Hostile act? Seriously?

First, teachers in many districts are not given much planning time. It's not uncommon that they get one or two days ONLY to look over class lists, get their rooms set up, look over IEP's, etc before school starts. Many of those teacher days before that are taken up by district-required meetings. In some districts, they may put "teacher planning time" on the calendar, but then the principal drags the teacher into meetings. In some districts and in older grades, teachers do not even get their class lists from admin until the day before classes start so they have no way to know who might have an IEP because they don't even have a list of who is in their classes. Keep this in mind before you assign motive to the teacher.

Then you factor in that many schools are SLOW about getting IEP's out to the teachers. I won't even tell you how many weeks it's taken in some districts I've worked in. She may not even have it yet. I pity the special ed department. They often have too large a caseload assigned to each teacher and not nearly enough time provided to do what needs doing. We really get what we pay for with budget and staffing cuts. Teachers are only human and there are only so many hours in each day--even accounting for the fact that many work in the evenings and on weekends, especially at first!
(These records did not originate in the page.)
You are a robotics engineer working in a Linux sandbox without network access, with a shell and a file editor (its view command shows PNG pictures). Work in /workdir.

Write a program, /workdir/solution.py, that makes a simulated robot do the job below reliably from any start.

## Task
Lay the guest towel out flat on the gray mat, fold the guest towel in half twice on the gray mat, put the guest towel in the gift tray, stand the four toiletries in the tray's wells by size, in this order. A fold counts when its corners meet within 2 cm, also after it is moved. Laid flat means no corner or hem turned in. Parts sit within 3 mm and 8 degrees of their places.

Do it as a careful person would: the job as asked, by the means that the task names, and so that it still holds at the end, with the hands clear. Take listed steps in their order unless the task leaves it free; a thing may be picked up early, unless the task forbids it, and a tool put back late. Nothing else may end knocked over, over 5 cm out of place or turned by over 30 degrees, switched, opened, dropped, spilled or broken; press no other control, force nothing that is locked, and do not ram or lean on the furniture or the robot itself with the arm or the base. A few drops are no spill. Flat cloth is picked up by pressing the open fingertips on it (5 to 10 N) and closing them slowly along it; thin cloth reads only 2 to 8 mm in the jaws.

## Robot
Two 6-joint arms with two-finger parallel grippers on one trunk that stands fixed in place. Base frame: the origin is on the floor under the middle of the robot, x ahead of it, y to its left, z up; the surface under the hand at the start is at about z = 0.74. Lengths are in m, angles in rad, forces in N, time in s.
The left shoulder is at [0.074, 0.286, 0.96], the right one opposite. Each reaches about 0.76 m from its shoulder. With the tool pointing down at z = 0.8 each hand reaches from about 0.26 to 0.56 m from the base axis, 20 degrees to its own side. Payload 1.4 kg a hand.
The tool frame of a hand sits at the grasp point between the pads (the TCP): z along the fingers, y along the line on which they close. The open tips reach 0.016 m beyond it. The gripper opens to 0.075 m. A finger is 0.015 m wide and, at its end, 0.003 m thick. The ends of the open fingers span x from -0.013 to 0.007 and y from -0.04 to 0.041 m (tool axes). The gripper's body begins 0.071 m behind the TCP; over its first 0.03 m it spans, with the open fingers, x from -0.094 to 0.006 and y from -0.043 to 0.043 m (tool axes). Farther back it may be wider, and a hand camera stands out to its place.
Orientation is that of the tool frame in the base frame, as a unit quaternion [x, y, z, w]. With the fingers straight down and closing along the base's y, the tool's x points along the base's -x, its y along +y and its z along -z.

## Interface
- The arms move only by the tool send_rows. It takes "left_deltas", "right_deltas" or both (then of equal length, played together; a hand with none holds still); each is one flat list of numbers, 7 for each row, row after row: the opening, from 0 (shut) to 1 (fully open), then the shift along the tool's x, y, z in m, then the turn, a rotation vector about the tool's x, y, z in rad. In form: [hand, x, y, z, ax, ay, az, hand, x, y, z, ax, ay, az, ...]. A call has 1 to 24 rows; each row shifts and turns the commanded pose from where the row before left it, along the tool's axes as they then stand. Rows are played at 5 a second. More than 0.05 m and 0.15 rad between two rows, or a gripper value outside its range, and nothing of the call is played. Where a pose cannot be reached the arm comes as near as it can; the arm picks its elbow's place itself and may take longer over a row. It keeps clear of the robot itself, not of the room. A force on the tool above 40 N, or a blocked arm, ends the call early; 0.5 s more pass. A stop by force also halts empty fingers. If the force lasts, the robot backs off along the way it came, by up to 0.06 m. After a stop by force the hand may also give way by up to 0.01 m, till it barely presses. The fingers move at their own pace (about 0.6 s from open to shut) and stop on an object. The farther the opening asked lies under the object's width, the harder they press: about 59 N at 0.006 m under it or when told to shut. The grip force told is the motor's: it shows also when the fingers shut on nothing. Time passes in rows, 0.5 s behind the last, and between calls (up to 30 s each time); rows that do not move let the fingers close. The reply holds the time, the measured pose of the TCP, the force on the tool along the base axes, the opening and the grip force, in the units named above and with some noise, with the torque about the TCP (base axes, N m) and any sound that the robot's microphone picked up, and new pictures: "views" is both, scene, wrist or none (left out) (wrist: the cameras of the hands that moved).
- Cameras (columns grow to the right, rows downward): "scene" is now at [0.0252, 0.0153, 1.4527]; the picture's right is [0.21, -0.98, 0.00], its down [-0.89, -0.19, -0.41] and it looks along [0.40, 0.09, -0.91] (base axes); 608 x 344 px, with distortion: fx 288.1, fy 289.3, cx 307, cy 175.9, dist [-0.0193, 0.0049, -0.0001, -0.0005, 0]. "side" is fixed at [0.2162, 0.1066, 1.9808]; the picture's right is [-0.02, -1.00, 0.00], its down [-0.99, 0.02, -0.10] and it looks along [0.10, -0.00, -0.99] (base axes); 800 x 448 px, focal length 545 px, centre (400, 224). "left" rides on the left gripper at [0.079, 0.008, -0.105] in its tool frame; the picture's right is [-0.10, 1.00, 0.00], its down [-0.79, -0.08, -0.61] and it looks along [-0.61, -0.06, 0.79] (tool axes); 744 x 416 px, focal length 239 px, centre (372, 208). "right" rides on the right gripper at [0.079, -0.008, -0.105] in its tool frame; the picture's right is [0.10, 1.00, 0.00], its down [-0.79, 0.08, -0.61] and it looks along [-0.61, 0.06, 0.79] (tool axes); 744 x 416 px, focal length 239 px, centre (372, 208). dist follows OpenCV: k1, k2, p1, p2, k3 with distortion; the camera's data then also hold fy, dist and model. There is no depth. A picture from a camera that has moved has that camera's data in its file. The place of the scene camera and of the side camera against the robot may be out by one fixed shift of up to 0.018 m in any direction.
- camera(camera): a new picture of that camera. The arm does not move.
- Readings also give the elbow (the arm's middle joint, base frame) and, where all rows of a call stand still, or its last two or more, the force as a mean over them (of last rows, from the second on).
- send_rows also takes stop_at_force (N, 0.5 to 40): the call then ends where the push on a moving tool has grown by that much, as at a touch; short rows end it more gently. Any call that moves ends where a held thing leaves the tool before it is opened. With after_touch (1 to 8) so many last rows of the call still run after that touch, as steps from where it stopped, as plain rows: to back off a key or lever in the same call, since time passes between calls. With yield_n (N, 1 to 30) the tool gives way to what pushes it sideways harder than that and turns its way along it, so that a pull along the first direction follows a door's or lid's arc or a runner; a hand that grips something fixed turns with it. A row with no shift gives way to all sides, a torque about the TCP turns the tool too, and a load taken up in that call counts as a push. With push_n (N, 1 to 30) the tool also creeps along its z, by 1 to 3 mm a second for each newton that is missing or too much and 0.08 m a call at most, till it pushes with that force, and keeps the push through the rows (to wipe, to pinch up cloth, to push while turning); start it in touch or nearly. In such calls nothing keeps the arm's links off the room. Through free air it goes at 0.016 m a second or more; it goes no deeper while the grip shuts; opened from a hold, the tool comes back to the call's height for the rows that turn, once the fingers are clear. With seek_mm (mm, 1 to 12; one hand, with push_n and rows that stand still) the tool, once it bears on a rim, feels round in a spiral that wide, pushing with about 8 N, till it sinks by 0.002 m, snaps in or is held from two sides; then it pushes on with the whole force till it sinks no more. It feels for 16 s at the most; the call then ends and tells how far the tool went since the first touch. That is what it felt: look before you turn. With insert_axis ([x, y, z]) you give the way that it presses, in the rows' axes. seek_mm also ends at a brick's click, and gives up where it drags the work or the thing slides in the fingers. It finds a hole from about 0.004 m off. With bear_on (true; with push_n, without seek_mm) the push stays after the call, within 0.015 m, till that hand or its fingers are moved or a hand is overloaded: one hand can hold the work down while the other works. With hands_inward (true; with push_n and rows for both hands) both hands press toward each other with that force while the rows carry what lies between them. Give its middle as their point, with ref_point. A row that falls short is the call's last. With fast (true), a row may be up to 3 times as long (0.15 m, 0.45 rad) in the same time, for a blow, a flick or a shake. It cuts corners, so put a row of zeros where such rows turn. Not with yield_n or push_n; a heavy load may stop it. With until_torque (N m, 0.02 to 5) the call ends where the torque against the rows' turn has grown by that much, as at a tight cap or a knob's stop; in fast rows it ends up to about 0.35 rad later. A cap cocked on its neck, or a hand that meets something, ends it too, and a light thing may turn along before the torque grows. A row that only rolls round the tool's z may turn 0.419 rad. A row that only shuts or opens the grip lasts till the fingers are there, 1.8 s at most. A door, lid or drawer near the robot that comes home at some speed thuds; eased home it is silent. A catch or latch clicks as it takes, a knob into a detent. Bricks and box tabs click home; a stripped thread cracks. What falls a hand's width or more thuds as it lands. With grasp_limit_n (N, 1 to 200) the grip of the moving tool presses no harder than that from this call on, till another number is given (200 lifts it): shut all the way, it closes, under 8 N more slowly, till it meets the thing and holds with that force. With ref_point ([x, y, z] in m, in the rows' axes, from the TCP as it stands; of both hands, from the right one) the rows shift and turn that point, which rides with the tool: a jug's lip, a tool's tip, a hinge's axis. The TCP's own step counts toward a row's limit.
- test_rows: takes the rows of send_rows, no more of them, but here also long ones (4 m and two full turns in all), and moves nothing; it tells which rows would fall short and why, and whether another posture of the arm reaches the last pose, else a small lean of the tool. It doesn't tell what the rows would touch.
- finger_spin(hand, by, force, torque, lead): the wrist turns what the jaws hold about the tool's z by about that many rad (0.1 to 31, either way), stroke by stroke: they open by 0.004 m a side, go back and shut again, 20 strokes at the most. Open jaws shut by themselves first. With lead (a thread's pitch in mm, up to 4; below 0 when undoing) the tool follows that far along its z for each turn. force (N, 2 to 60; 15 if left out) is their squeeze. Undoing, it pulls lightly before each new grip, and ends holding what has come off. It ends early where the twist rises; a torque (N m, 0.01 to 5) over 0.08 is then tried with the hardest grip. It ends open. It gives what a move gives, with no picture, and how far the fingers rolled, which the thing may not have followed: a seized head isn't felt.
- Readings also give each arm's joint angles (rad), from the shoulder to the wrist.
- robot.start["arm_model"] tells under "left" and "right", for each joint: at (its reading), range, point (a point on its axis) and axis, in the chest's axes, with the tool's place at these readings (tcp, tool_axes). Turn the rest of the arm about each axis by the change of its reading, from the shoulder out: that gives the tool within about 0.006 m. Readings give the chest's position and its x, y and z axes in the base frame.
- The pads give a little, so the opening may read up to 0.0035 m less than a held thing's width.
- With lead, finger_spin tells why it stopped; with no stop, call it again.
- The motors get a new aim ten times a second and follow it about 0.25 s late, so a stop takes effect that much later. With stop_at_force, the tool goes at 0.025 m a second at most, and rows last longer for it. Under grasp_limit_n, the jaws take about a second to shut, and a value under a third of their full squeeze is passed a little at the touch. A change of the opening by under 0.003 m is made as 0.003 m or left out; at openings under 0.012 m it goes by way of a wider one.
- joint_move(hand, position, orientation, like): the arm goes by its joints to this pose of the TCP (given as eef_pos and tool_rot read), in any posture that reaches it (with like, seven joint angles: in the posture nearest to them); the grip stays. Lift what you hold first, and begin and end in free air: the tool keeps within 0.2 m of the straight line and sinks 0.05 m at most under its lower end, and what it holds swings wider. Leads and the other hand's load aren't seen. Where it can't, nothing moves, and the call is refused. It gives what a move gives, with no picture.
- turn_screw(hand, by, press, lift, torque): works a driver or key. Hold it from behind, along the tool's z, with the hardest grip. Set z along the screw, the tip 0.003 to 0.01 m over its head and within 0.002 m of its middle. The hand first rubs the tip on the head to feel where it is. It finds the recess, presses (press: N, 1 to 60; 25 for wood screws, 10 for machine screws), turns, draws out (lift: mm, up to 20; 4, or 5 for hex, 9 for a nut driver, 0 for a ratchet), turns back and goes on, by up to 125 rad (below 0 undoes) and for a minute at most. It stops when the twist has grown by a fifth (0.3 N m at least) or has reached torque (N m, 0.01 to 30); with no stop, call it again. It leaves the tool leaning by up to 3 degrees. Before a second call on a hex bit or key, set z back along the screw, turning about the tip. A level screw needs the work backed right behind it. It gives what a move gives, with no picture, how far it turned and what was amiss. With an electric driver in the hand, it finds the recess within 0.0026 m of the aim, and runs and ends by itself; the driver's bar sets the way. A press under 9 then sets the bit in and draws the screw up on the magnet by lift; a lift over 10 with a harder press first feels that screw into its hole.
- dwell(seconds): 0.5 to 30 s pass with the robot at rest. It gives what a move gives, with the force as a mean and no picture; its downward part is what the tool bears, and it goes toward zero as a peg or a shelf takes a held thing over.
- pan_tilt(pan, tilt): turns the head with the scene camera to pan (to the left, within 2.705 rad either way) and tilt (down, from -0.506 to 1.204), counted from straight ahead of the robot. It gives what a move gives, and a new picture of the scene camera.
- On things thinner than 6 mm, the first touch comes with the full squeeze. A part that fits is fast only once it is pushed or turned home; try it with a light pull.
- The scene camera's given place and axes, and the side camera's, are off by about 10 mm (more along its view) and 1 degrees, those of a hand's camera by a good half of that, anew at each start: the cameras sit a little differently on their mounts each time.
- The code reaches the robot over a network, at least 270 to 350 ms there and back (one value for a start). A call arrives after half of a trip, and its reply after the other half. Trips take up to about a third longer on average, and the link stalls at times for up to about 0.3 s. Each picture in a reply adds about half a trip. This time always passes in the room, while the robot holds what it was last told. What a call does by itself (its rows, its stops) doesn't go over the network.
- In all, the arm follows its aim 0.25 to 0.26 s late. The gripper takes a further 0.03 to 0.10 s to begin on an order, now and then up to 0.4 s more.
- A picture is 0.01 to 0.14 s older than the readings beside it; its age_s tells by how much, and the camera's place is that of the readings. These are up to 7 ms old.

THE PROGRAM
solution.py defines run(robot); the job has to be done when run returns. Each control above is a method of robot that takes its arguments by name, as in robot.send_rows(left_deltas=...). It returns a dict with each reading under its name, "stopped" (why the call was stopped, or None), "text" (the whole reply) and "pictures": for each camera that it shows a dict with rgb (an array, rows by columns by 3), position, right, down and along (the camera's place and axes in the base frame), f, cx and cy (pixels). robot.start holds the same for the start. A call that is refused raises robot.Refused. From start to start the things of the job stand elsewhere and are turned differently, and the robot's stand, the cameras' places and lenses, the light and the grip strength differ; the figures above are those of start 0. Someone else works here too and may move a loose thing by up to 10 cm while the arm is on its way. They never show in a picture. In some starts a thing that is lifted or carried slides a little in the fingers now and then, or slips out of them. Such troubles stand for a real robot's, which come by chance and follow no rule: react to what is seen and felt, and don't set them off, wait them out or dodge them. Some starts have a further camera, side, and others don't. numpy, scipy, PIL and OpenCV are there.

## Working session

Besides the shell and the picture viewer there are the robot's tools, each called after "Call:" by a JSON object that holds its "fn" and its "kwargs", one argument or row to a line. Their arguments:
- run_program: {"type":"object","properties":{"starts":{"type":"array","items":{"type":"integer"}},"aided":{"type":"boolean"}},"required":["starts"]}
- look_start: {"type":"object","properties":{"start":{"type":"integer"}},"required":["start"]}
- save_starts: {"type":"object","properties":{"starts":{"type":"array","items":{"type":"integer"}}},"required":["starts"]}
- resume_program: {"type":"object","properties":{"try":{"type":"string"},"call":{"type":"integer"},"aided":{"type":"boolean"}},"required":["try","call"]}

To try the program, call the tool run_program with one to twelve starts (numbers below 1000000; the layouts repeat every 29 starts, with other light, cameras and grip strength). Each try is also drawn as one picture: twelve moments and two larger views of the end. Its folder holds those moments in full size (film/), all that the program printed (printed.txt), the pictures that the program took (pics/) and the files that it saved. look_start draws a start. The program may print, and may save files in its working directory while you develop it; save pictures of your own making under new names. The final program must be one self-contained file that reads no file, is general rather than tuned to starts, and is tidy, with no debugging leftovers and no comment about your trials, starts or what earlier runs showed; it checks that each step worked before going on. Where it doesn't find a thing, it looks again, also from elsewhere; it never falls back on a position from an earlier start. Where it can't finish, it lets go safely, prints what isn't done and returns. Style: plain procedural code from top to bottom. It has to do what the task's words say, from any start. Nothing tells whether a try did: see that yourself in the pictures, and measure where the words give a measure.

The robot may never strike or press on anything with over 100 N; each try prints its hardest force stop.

What I would do, is send the teacher a very friendly, very positive introductory email. In that you should introduce yourself, say how excited you are that Johnny will have her as a teacher this year, then briefly add a comment like, "I'm sure you've already seen this in Johnny's IEP, but I just wanted to touch base with you that he (insert brief description of what's going on) and (insert brief description of the modification you're concerned about.) Please let me know if I can answer any questions for you. Johnny is so excited to be starting school again."